In primo luogo, “il morbillo condivide le stesse vie di trasmissione di Covid-19. Pertanto, qualsiasi misura di controllo applicata a Covid può influenzare anche l’incidenza del morbillo” spiegano gli esperti. In particolare, “la chiusura delle scuole in passato ha consentito la riduzione della trasmissione del morbillo nei bambini”, come dell’influenza. “La riduzione dei contatti sociali ha dunque probabilmente avuto un impatto”, osservano gli autori del report precisando che sono comunque “necessarie analisi più approfondite”.
Allo stesso tempo, però, “la pandemia è stata responsabile delle interruzioni di servizi sanitari negli ospedali e nella medicina di base che potrebbero aver compromesso l’accesso alle cure.
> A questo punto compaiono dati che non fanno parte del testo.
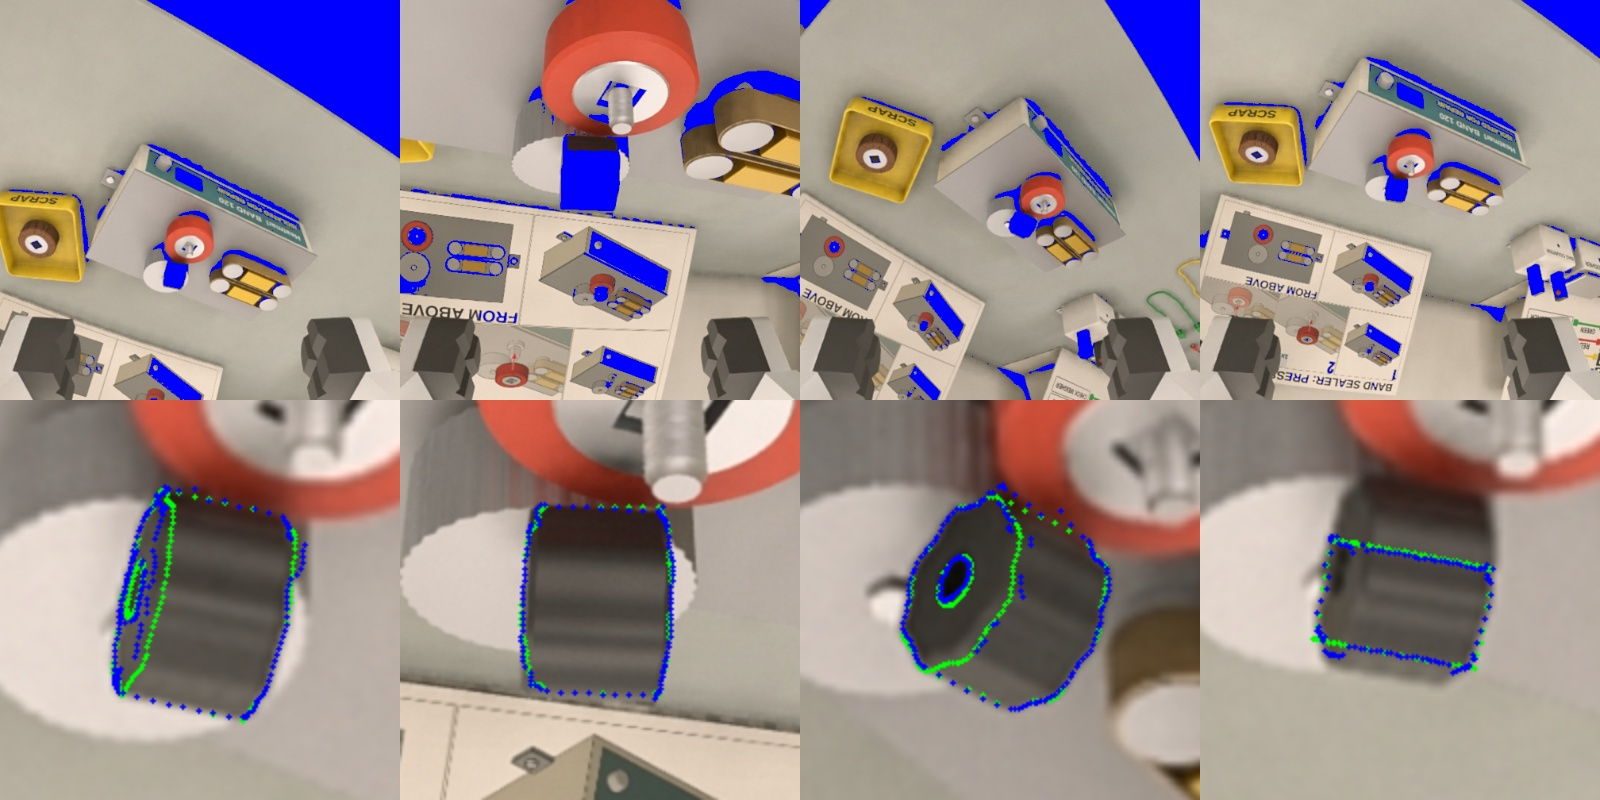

Con gli ospedali sopraffatti dall’afflusso di malati Covid e bisognosi di riorganizzazione, anche le pratiche cliniche sono state messe a dura prova”, motivo per cui è ancora troppo presto per fare una valutazione finale sul fenomeno.
Oltretutto, sulla telemedicina “ci sono pochi dati e non si possono escludere diagnosi erronee” o sottodiagnosi, “né che i pazienti abbiano richiesto meno cure”. L’ultimo elemento da valutare, aggiunge il report, è il fenomeno della sottodichiarazione dei casi di morbillo, “già presente prima della pandemia, potrebbe essere peggiorato nei mesi di emergenza Covid. I medici potrebbero anche aver considerato la notifica di casi sporadici di morbillo meno prioritaria”.
Dunque la continuità nella vaccinazione “rimane una priorità assoluta”, concludono gli esperti, parallelamente all’impegno per “garantire che i sistemi di sorveglianza non collassino. Il monitoraggio continuo nei prossimi mesi aiuterà a identificare meglio la radice” dell’andamento rilevato nella prima metà del 2020 nella malattia, “in particolare l’eventuale ricomparsa di casi una volta tolte le misure di contenimento”.